This Is What
Without Jen or Cathy reminding me, time can go by that I thought I had blogged but hadn't.
Well, the sheep got sheared. That's the biggest news from Cabin Spring Farm. Great event! Gorgeous day, over a hundred people came by between 2 and 6 last Saturday. Annie is a beautiful black again, Gretta's spots show again. Charlotte is dark gray and Amelia and Norma Jean, pink. They have to be especially careful not to get sunburned. I love to rub their backs after they are sheared. My hands glide along and get very shiny from all the lanolin.
The tiny house is starting to look like a home. Two of the chickens went in to inspect it the other day.
The group of chickens here now are real wanders. They come up to the house, stir the compost by the old garden, peek in the fiber shed, and just keep moving about. John found the rooster and one of the black hens walking down the road when he was going to town, I wonder what that was about. He coaxed them back toward home. How far they would have gone?
I have never seen such a dry April here. The ground is hard and it sounds wrong when the sheep run across it. There are deep cracks everywhere and the water in the puddle pond keeps seeping out. I will have to reseed the barnyard when the rain comes again. The sheep pastures, which usually have a new supply of fresh Spring grass, are so over grazed. I am so thankful to have the pasture below the driveway, this time of year. I can let the animals graze there in the early morning and then they are content to hang out in the barn most of the day.
The boring bees are here in full force. They don't seem as annoying as I remember them to be. It just seems like they are humming.

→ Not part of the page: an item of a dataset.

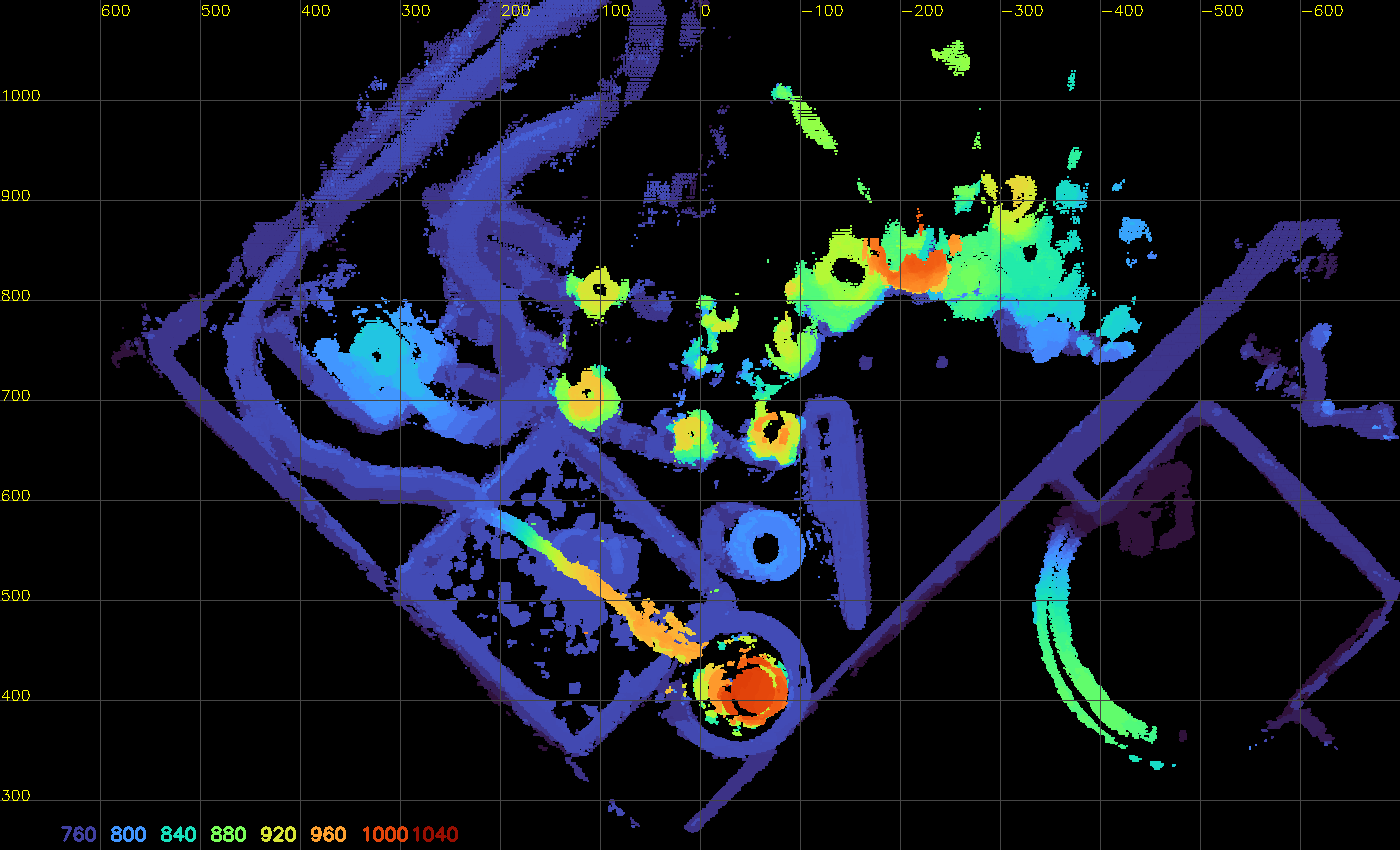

I was clearing an area in the Fairy Forest of Boxerwood, today, with a few women and one of them was humming. She says she is not aware that she is humming until someone questions the mysterious sound or her grand children mention it. Her humming reminded me that I used to hum all the time when I was younger. A young girl at church, recently, reminded me that I used to skip all over. I tried it for the first time in many years.
I have been hula hooping, with a large hoop, to try and firm up some stomach muscles. Tonight, when John was grilling dinner, I was practicing in the front yard. It was a beautiful evening and I was taking in the breath-taking view and light and my hoop got away and started rolling down the hill. Fortunately, the fence by the bluebird house stopped it. When I went to retrieve it, I decided I should clean out the birdhouse. I thought I would find some fleece in the nest, because I leave it all over the place, but instead I found rabbit fur.
Time to stop rambling but "this is what" has been going on at Cabin Spring Farm the last week or so.